We’ve seen now both the Republican and Democrat versions of how to do health care reform. What’s to like from either side?
The Democrat version goes like this: draft a hugely transformative bill behind doors, then declare before the vote that “It’s going to be very, very exciting” but you’ll have to “pass the bill so you can find out what’s in it”. Then, ram the bill through both houses of Congress on black-and-white 100% party-line votes.
The Republican version goes like this: vote more than fifty times in the House to repeal or amend Obamacare. Run on ‘repeal and replace’ in the 2018 campaign and win both houses of Congress and the Presidency. Draft a hugely transformative reform bill behind closed doors, fail to get agreement within your own party, and finally give up and withdraw the bill before it comes to a vote.

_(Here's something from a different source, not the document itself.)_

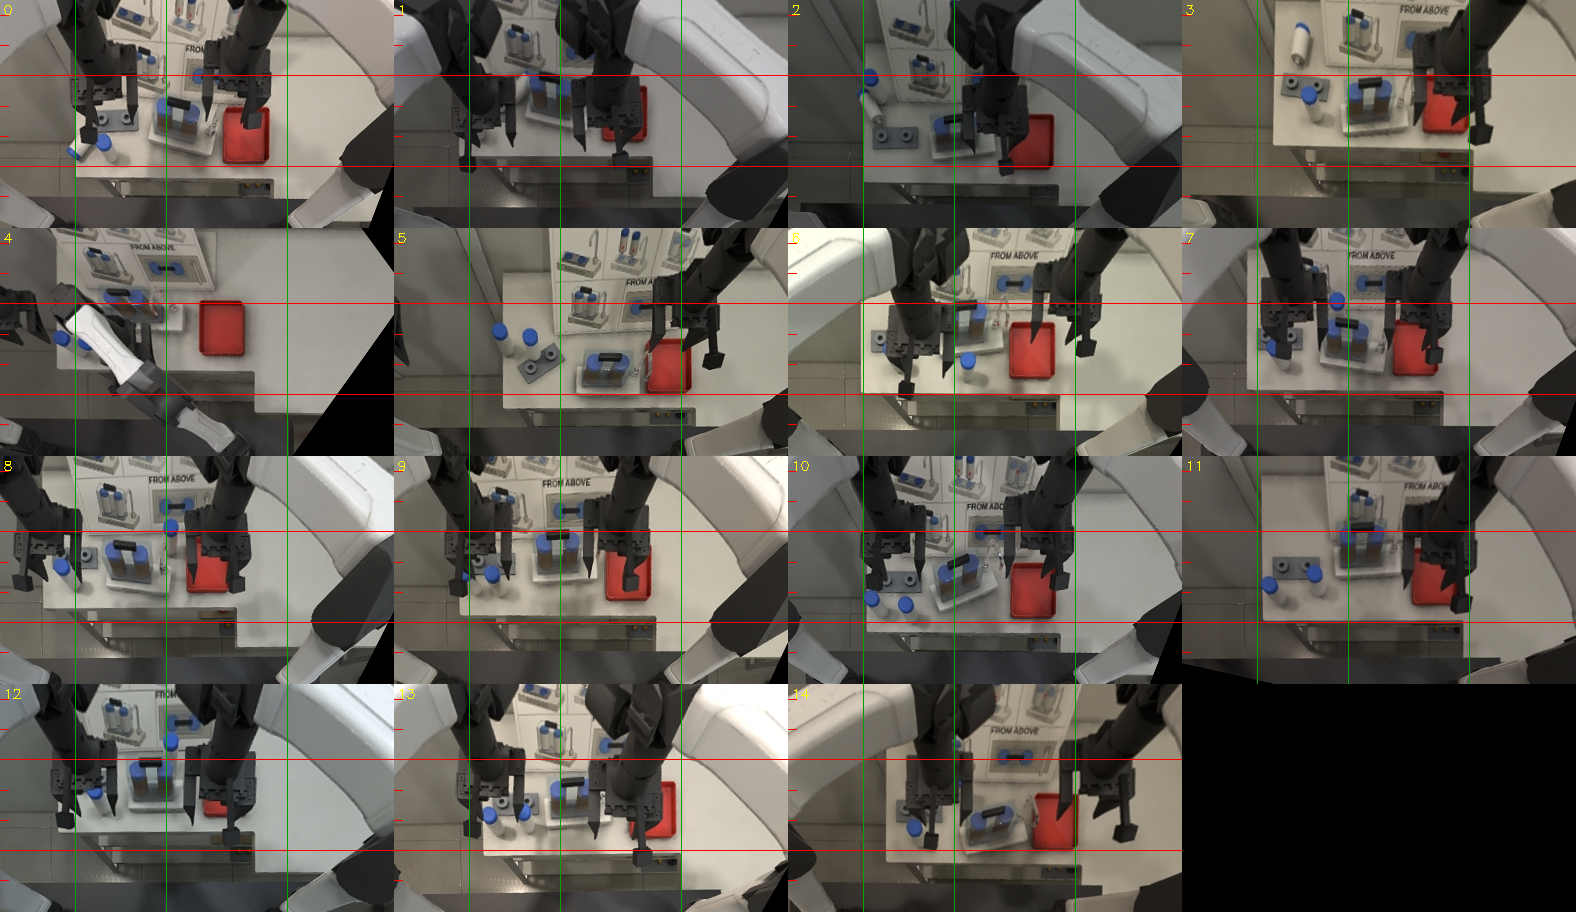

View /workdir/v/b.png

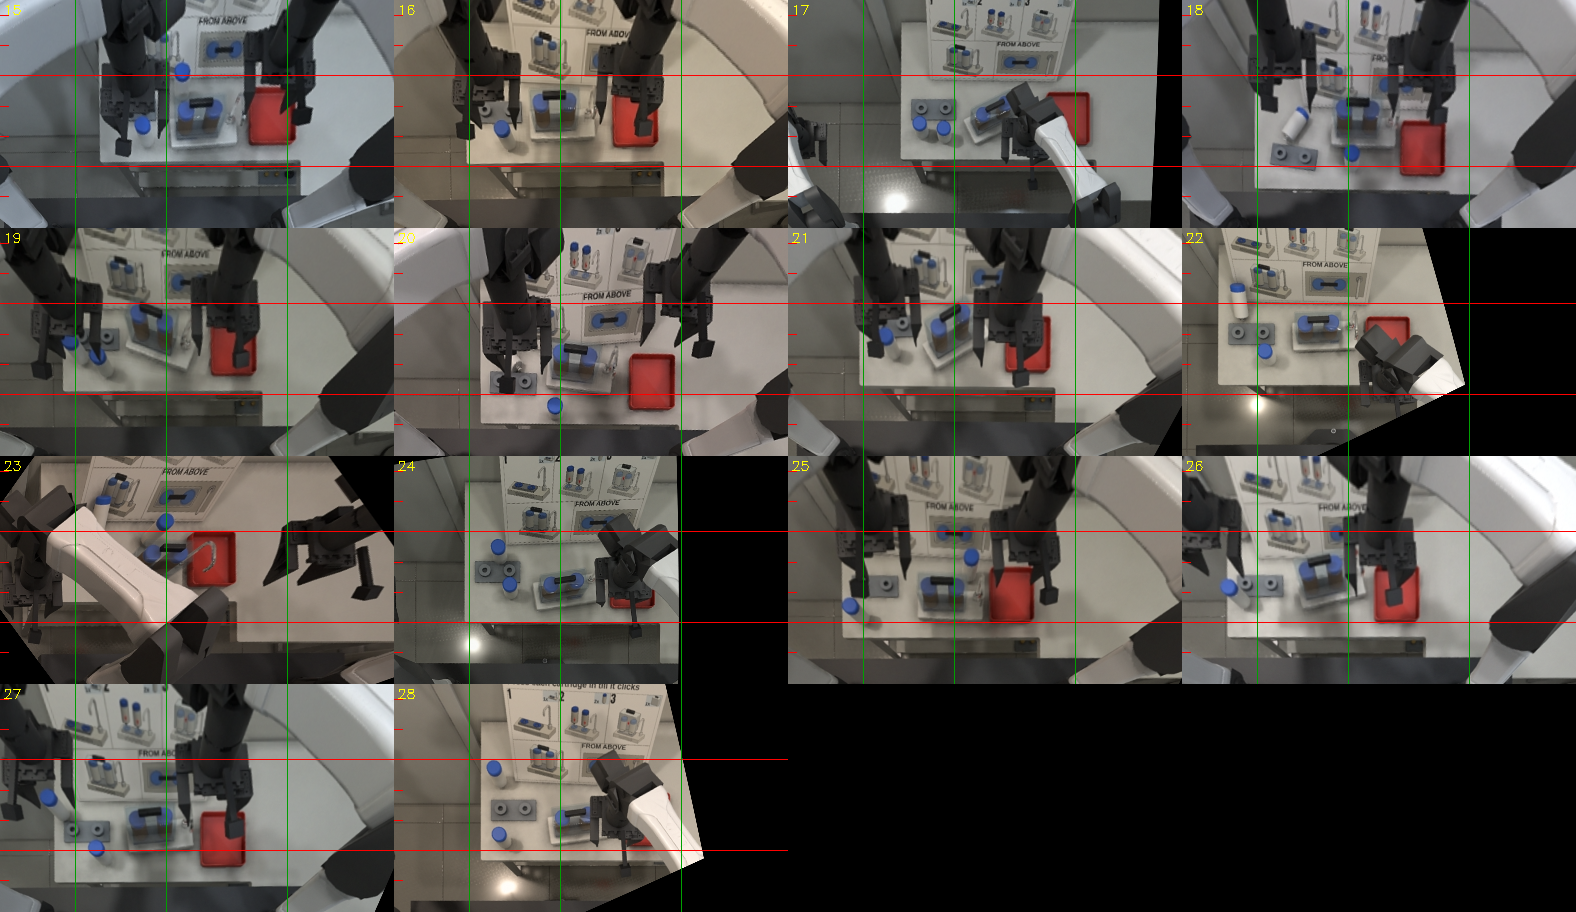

Which approach do you prefer? I vote ‘none of the above’. Health care is 17% of national GDP and important to every one of us on a very personal level, but both political parties chose to craft solutions behind closed doors and then pass (or try to pass) largely unexamined legislation with no votes from the other party. America deserves better.
We deserve to not have to endure a health care system cobbled together in secret by politicians in an atmosphere of political extremism, whether left or right.
We deserve the chance to look at alternatives. There are national health care systems actually in place and working in places like Japan, Switzerland and France. Identify which features work in these systems and which don’t, and what the actual costs are. Look around at the choices and ‘kick the tires’. There must be at least three or four quality national health care systems already up and running that are worth mining for ideas. Some systems have been in place for decades. Consider the UK: the NHS began operation in 1948. That’s nearly seventy years of experience – the good, the bad, and the ugly. Why re-invent the wheel?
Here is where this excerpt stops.